Invece l’ho finito da quasi quindici giorni e sono ancora qui a rimuginarci sopra. È un libro che mi dispiace di aver letto in fretta, e che conto di rileggere centellinandolo. E anche se non ho avuto quella famosa voglia di telefonare all’autrice per parlarne con lei (troppo glam e soooo nice!), avrei voluto fiondarmi al telefono e dirlo a tutti i miei amici. Invece no, me ne sono stata buona e zitta a pensare, a chiedermi, con una certa invidia, da dove venisse fuori quella mescolanza musicale di vissuto e narrazione, di flusso interiore e dialoghi .
Non racconterò molto della trama, se non che tutto nasce da un’ingiustizia professionale radicata nel razzismo, per quel che riguarda le vicende private della famiglia Sai, e da una condizione diffusa che è quella degli afropolitan, termine coniato per indicare quegli emigrati che, lanciati in altri paesi, avendo studiato negli Stati Uniti o in Europa, si ritrovano a non avere una sola, fissa identità, ma una flessibile e sfaccettata. Una ricchezza acquisita, insomma, che fa sì che i figli di Kwaku Sai, già stimato chirurgo nel Massachusetts poi ritornato in Ghana, siano, ognuno a suo modo, speciali. Il tratto che li accomuna è il vuoto di un affetto, poiché il padre, subita l’immeritata onta professionale, abbandona moglie e figli e scompare. L’abbandono, duplicato e complicato dalle successive scelte della madre, lacera la famiglia con l’impeto di una granata.

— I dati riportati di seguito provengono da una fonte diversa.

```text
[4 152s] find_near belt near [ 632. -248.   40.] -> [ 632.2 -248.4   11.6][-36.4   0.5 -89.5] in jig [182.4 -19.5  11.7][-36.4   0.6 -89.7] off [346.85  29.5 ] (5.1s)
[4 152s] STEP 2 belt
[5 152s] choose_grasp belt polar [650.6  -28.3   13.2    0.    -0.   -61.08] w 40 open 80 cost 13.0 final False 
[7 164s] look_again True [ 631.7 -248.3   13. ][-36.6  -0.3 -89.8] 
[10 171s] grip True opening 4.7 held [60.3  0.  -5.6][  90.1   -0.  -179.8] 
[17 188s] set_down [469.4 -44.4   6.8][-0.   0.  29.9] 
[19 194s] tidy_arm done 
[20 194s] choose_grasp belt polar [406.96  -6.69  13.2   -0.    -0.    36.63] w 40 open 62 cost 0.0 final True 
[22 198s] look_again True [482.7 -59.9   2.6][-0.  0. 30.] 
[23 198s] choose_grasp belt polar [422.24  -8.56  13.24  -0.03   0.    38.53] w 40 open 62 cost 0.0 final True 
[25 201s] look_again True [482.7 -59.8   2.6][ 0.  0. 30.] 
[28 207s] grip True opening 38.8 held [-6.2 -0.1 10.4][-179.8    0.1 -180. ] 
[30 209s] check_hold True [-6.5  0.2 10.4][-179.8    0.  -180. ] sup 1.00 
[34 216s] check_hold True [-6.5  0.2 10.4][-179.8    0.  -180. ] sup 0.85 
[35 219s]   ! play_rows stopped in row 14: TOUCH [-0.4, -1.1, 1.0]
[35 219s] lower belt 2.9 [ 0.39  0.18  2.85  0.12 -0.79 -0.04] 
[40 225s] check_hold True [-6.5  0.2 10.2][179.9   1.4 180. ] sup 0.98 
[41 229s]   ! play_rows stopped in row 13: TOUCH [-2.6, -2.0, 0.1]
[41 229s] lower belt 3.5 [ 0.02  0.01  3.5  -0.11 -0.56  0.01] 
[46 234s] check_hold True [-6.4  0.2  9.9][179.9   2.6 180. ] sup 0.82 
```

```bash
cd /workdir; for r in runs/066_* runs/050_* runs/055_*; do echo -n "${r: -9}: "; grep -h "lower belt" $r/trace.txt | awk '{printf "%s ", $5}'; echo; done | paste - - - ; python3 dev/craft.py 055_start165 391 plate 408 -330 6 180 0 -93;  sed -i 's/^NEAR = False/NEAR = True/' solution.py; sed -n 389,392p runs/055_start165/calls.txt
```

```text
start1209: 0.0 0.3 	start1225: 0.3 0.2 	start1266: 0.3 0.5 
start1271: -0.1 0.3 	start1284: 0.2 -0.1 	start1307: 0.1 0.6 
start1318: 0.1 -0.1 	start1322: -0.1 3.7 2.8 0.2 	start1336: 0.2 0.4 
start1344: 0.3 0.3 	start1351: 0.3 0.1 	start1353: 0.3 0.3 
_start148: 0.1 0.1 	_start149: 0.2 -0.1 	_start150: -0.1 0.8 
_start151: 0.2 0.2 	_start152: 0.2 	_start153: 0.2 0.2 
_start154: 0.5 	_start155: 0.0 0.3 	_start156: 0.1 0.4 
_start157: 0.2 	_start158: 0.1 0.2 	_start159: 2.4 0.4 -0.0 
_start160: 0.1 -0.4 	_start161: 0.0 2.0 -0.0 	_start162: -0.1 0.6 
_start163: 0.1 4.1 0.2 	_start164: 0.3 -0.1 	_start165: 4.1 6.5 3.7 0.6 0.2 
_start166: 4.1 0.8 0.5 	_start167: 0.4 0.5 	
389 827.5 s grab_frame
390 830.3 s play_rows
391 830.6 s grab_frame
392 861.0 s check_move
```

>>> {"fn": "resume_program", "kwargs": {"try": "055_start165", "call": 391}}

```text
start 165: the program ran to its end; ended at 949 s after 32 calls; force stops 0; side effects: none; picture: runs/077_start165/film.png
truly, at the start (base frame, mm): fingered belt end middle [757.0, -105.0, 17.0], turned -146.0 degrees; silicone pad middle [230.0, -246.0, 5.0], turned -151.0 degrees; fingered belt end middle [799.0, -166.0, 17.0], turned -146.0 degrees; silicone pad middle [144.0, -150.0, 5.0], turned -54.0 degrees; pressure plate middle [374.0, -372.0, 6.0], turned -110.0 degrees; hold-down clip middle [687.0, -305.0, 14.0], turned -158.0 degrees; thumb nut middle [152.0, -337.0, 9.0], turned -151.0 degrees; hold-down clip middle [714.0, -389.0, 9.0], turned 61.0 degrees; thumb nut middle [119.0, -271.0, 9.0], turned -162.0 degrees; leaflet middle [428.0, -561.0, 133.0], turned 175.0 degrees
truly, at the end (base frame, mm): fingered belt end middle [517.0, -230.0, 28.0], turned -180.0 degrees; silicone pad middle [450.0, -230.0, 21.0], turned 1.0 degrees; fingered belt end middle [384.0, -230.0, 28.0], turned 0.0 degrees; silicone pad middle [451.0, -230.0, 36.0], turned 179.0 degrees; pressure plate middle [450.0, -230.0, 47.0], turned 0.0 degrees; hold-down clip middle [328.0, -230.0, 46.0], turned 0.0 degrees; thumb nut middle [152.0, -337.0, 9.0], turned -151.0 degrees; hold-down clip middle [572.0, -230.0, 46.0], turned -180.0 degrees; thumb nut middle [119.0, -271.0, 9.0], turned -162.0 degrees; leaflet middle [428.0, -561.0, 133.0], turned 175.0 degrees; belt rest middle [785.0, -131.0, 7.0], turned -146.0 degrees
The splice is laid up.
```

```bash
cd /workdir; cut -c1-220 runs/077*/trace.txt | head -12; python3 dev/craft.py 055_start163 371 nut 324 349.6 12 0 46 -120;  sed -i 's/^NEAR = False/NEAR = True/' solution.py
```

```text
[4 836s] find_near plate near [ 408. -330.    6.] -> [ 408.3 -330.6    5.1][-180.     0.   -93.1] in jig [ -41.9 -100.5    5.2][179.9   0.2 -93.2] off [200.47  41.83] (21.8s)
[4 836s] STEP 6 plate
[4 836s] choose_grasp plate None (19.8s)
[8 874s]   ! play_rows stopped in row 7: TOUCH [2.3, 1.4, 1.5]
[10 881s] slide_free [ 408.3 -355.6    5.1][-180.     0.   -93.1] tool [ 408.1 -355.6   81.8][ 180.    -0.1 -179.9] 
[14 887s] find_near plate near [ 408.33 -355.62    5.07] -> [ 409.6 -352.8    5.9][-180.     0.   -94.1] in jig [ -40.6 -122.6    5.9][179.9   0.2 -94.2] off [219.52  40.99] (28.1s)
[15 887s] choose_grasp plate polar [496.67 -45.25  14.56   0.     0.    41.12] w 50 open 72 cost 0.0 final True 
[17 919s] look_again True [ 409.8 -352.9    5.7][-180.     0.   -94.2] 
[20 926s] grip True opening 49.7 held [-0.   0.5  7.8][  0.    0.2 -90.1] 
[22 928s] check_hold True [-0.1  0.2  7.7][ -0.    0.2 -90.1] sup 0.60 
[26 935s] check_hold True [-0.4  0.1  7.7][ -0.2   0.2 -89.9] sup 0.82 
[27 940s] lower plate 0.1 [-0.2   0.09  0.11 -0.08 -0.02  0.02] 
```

[…]tutte le domande e le ferite, senza risposte, senza cure, lasciate lì ad asciugare nel silenzio, al sole.
Questi frammenti impazziti si riuniscono in Africa alla morte del padre, anni dopo, con il loro fardello di ricchezze e dolore. Ritrovarsi sotto lo stesso tetto è esperienza nuova e (ri)fondante: l’altrove è il loro stato, ma la famiglia riformatasi attorno alla madre Fola potrebbe essere anche la loro salvezza.
Chiude gli occhi, si stringe la vita con un braccio soffiando fuori il fumo, con il gusto della compagnia che si mescola con quello della nicotina, dolente per la felicità di averli tutti a casa.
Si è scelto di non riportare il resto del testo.